Non facciamo nomi per non dimenticarne qualcuno.

Qualche considerazione che andrà sviluppata: dietro il successo di queste persone c'è solo il sacrificio e il merito, non c'è né la politica né le raccomandazioni.
Li conosciamo tutti, e sappiamo del senso di solitudine che hanno attraversato nel vedere i loro sforzi non adeguatamente apprezzati e valorizzati, da una comunità sorda o disattenta, pronta però, come si suol dire, a "correre in soccorso del vincitore".

Nessuno di questi ha mai avuto incarichi e consulenze, né mai c'è da pensare ne avranno.
L'unica cosa che chiederebbero è che una città, intesa nelle sue molteplici articolazioni, troppo spesso disattenta quando vivono nell'anonimato, gli mettesse a disposizione strumenti e risorse per crescere.
Pensiamo ad Anna Incerti.
Da trenta anni a Bagheria e nel territorio, dalla Gargano a Zarcone, da Modica alla Incerti, abbiamo avuto grandi eccellenze nel mezzofondo di atletica.

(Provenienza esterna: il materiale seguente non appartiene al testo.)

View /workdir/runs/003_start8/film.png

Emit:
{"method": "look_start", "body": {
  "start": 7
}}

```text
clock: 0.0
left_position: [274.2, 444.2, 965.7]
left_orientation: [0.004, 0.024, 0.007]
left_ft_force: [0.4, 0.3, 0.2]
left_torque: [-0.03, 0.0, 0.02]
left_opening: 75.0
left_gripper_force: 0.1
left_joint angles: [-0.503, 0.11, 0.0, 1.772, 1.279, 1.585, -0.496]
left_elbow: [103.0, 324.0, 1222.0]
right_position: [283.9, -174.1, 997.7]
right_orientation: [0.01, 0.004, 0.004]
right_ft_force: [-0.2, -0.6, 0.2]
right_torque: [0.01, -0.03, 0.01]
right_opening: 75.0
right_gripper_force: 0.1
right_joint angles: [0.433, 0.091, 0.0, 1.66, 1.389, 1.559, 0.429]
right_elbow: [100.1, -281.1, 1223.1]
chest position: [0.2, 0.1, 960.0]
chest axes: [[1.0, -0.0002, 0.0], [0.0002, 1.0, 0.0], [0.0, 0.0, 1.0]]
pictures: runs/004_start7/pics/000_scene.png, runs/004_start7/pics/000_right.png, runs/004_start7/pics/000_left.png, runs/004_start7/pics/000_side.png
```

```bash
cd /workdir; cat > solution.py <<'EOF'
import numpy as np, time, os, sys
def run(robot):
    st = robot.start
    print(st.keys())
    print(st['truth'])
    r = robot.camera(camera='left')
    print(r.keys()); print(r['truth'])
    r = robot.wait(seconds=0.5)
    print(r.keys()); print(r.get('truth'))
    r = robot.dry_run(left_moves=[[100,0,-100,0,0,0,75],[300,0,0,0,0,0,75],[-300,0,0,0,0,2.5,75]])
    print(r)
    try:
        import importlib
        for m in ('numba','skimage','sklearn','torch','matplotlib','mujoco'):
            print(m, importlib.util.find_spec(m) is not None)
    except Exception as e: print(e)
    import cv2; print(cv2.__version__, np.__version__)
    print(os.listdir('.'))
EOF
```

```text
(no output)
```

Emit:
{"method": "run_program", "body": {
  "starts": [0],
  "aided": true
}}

Bene: ad oggi non esiste a Bagheria, anche se più volte promessa, una banalissima pista, non uno stadio, di atletica.
Quando debbono allenarsi su pista, da sempre gli atleti debbono andare a Palermo allo Stadio delle Palme , con grande dispendio di denaro, di energie e di tempo. Ma tant'è.

Adesso scopriremo e accoglieremo con "delegazione e picchetto", quei bagheresi che ci fanno onore e ci fanno inorgoglire quando li vediamo in tv, o di cui leggiamo i nomi o vediamo le foto sui giornali.
La speranza è che si capisca una buona volta, che i titoli da premiare debbono essere quelli legati alle capacità e al merito e non quelli legati alle fedeltà dei carrozzoni politici.
Ma sappiamo di parlare al vento.
Quanti voti porta Anna Incerti? È questa la domanda miserabile che si fanno i nostri eroi vecchi e nuovi della politica.